Why do car seats weigh so much

Lightweight construction: Small cattle also weigh something

Every kilogram on the car increases fuel consumption. This is already an issue for conventional cars, even if, as is currently the case, fuel is relatively cheap in view of the low oil prices. It is even more important to look at the vehicle weight in electrically powered cars. The range of a battery charge is limited, and with every additional kilo of weight, the distance after which the scooter has to be plugged in again becomes shorter.
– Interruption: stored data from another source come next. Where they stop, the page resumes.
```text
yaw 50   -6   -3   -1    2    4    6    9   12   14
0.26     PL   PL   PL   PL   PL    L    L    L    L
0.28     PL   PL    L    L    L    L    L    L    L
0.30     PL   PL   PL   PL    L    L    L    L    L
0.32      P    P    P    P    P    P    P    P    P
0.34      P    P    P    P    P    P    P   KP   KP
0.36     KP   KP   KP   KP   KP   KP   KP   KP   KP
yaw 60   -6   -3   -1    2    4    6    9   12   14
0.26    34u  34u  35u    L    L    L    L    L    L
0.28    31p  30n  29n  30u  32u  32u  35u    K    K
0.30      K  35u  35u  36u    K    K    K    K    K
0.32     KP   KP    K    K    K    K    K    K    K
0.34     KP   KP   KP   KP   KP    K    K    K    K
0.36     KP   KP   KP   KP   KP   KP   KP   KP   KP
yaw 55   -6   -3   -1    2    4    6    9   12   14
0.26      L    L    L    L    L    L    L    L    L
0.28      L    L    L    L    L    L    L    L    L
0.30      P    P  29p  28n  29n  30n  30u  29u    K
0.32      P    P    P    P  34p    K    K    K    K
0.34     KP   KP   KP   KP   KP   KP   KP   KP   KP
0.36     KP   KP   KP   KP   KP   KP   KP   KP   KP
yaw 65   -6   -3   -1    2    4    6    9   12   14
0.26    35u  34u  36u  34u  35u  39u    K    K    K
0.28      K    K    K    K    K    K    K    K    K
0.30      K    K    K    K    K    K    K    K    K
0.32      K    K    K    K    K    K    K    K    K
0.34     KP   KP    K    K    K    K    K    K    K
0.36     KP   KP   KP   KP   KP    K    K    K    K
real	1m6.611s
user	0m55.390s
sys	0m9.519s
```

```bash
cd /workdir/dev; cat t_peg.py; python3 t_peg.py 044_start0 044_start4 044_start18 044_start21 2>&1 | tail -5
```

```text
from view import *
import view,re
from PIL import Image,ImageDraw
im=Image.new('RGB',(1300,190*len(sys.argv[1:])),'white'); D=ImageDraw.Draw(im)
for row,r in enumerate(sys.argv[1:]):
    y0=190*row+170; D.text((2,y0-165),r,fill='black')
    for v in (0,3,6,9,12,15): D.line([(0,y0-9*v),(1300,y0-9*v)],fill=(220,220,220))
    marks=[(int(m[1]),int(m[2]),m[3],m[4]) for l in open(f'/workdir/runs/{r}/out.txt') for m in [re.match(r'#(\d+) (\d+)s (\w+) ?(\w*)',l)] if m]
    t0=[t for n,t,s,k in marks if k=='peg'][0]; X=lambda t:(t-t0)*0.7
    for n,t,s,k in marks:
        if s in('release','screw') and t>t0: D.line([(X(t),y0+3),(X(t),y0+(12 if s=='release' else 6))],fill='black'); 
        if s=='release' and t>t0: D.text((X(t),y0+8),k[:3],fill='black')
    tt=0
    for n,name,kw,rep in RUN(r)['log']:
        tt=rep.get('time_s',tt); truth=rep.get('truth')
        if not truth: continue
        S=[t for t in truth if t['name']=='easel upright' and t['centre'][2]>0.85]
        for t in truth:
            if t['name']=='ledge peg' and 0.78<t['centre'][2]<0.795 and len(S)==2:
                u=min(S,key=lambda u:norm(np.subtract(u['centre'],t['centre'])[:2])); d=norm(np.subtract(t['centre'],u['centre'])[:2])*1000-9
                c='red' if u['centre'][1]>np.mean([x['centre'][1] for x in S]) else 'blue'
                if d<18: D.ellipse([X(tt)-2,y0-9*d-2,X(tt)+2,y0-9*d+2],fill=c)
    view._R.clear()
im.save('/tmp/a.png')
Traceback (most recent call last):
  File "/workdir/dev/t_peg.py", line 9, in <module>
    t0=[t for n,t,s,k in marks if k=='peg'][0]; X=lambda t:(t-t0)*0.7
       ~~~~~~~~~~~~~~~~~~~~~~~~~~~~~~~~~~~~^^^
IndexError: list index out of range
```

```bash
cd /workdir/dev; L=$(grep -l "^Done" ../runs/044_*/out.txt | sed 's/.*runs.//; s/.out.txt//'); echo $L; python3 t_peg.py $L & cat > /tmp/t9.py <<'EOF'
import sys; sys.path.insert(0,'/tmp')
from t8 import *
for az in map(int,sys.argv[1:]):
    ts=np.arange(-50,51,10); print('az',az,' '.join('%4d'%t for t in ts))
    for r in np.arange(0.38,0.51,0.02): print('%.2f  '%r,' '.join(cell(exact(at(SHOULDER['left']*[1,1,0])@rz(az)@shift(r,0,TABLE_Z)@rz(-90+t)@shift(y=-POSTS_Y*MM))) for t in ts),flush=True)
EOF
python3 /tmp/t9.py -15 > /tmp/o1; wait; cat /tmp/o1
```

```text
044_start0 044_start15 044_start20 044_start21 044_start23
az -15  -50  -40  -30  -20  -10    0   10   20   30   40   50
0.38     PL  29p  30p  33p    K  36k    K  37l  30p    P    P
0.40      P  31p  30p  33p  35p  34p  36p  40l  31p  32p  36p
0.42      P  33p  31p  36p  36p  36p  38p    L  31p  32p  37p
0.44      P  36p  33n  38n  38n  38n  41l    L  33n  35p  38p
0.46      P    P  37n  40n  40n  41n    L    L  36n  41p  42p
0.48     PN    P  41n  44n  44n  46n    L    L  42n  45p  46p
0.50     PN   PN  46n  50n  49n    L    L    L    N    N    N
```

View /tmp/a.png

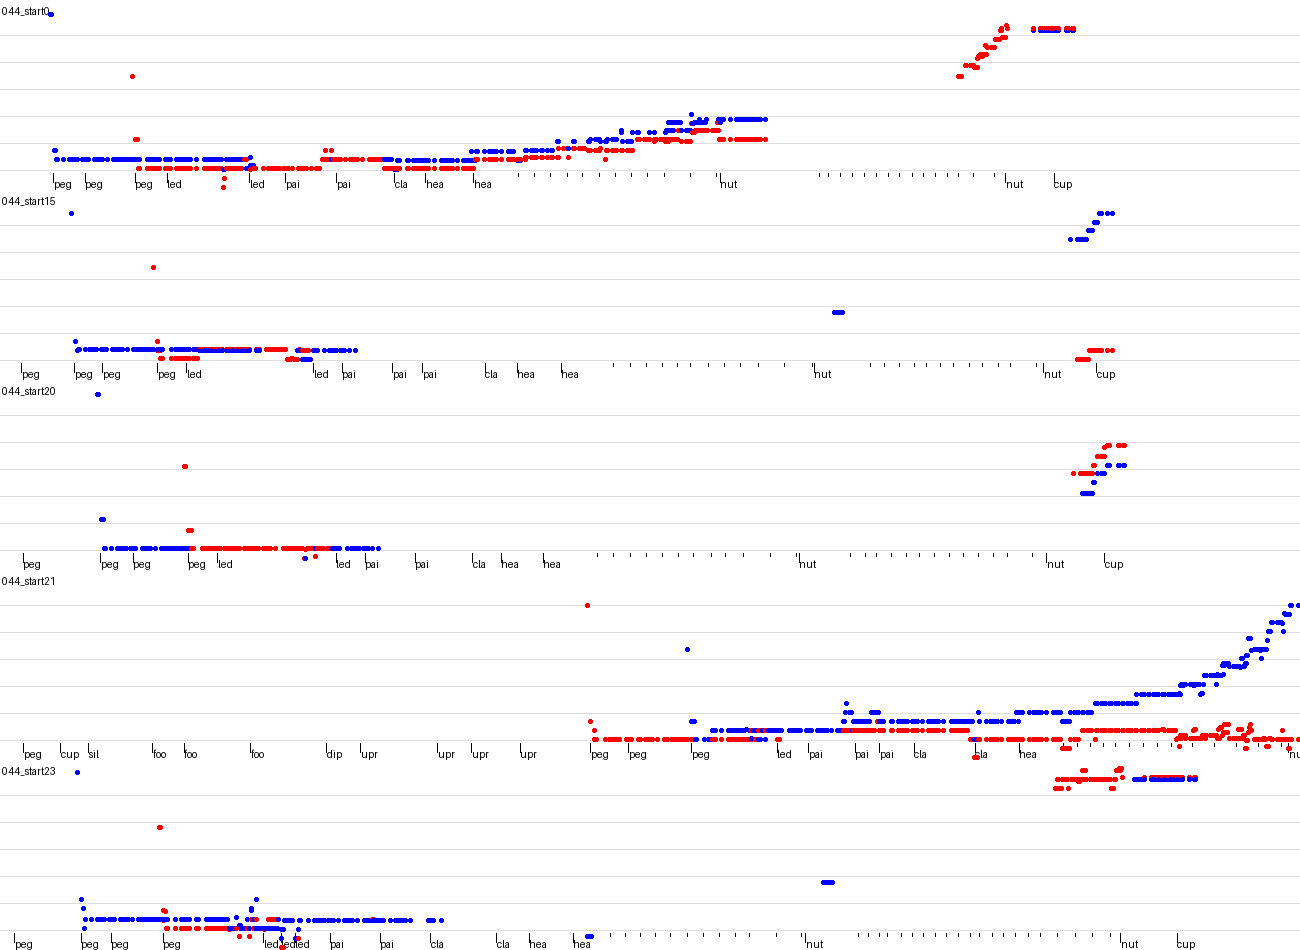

Lightweight construction is feasible, but the materials carbon and magnesium are very expensive. Many manufacturers therefore rely on clever alternatives to the expensive high-tech materials. In the following, we present five options that car manufacturers can use.

1. Seats

A standard car seat weighs a good 20 kilograms, and most cars have at least two of them. Manufacturers are trying to reduce weight and are replacing steel with plastic components. In addition, the backrests are modeled particularly thin. With its concept Synergy Seat Gen 3, the supplier Johnson Controls shows how the stalls could lose weight again: Behind this bulky name is a comparatively light seat made of natural fibers. A stable sheet metal in the backrest means that the conventional metal structure, i.e. mass, can be saved on the inside.

2. Cable

The fact that cars have become heavier in recent years is also due to the increasing use of electronics in vehicles. The three kilometers of cable alone push the scales up. For a few years now, manufacturers have been increasingly using aluminum instead of copper for electrical conductors. According to the supplier Delphi, the cables made of light metal weigh up to 48 percent less and are also extremely resistant to kinking.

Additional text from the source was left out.